We then fly to Chengdu for the final days, where I will be giving another seminar at a conference similar to the one I attended last November in Beijing.  The title of my talk this year will be “The Significance of Five Element Acupuncture for life in the 21st century”.

I now have to think carefully about what I see as the stresses of modern life which are common to all of us, and whether these are the same for people living in the East as they are for us in the West.  Some interesting thoughts here for me to explore.

Monday, September 3, 2012

Hidden delights of London: Phantom Railings

If you walk from Gower Street to the back of the British Museum, at the corner where Keppel Street meets Malet Street you will find the most delightful sound installation called ‘Phantom Railings : an interactive sound sculpture’.  The old iron railings along a high wall surrounding the gardens at the back of Gower Street were removed during the Second World War to be used for the war effort, as all railings were, and for some reason have not been replaced.  You can still see the metal stumps left behind.  As I walked past, my walk was interrupted by loud plinking and plonking noises.  I stopped and looked around to see where they were coming from, only for the noises to stop, too.  When I started walking again, the noises started up again, and I realised they were being controlled by the pace of my steps.  By this time I had reached the large gates to the garden, which displayed a notice explaining that this was an installation “to evoke the phantom of a lost iron fence”.  The footsteps of passers-by recreate the sound of somebody running a stick along metal railings. 
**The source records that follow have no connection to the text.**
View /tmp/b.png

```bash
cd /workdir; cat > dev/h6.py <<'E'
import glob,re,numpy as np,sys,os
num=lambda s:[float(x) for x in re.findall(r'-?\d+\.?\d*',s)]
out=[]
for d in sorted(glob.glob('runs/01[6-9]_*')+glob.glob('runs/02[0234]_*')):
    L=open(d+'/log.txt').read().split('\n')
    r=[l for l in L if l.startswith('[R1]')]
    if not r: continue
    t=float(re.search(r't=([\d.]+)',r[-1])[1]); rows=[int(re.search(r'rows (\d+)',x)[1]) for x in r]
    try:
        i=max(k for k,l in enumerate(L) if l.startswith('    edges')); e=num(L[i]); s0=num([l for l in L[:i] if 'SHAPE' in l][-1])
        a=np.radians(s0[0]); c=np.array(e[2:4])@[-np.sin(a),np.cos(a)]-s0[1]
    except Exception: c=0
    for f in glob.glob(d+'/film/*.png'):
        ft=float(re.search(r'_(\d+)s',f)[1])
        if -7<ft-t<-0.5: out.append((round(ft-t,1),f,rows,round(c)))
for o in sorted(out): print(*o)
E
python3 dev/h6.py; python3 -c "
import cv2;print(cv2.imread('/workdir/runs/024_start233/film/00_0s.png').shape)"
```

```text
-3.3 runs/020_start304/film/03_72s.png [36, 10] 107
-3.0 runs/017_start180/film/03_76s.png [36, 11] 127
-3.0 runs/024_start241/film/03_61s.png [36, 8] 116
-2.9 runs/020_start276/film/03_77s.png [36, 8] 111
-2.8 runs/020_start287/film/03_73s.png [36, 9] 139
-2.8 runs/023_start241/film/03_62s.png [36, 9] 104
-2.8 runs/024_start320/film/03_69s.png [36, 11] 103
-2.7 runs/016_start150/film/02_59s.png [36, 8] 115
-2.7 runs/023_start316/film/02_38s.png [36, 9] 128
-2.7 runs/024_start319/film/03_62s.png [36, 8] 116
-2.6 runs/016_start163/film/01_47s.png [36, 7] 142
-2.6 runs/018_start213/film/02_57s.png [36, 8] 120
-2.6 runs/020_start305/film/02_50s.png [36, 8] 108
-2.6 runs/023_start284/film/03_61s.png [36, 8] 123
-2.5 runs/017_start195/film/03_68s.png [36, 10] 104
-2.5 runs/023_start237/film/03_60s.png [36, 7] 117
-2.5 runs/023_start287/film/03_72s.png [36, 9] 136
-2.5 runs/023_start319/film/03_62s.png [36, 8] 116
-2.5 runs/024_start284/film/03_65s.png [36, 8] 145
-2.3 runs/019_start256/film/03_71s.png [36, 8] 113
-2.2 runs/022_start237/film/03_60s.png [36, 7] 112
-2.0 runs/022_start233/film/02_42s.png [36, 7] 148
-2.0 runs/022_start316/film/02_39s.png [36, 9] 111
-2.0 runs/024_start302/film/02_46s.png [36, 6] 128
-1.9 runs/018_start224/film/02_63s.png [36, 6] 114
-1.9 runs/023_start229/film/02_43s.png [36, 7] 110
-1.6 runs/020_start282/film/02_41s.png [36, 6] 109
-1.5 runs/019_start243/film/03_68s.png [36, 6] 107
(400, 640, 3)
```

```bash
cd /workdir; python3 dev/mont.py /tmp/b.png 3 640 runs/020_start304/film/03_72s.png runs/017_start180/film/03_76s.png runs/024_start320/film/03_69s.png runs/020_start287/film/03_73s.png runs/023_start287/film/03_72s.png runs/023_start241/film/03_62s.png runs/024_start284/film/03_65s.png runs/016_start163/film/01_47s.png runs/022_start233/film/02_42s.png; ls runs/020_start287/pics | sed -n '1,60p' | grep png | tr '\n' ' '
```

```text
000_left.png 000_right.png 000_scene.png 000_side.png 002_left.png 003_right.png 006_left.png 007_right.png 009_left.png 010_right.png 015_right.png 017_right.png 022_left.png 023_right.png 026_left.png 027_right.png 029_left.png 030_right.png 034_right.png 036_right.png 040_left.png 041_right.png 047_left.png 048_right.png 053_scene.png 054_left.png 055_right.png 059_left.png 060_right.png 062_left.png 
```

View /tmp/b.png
Delighted with this unexpected source of art displayed so discreetly in quite a hidden corner of Malet Street, I walked up and down several times, changing the speed of my steps and creating my own tiny symphony of sound. 

And to round off my morning, I settled down to an Espresso at a little cafĂ© round the corner, only to be charged £1.00 for it, the cheapest in London yet right in the centre of town.  And it was served with a smile and piping hot, just as I like it! 

What pleasures we come across in such unexpected places!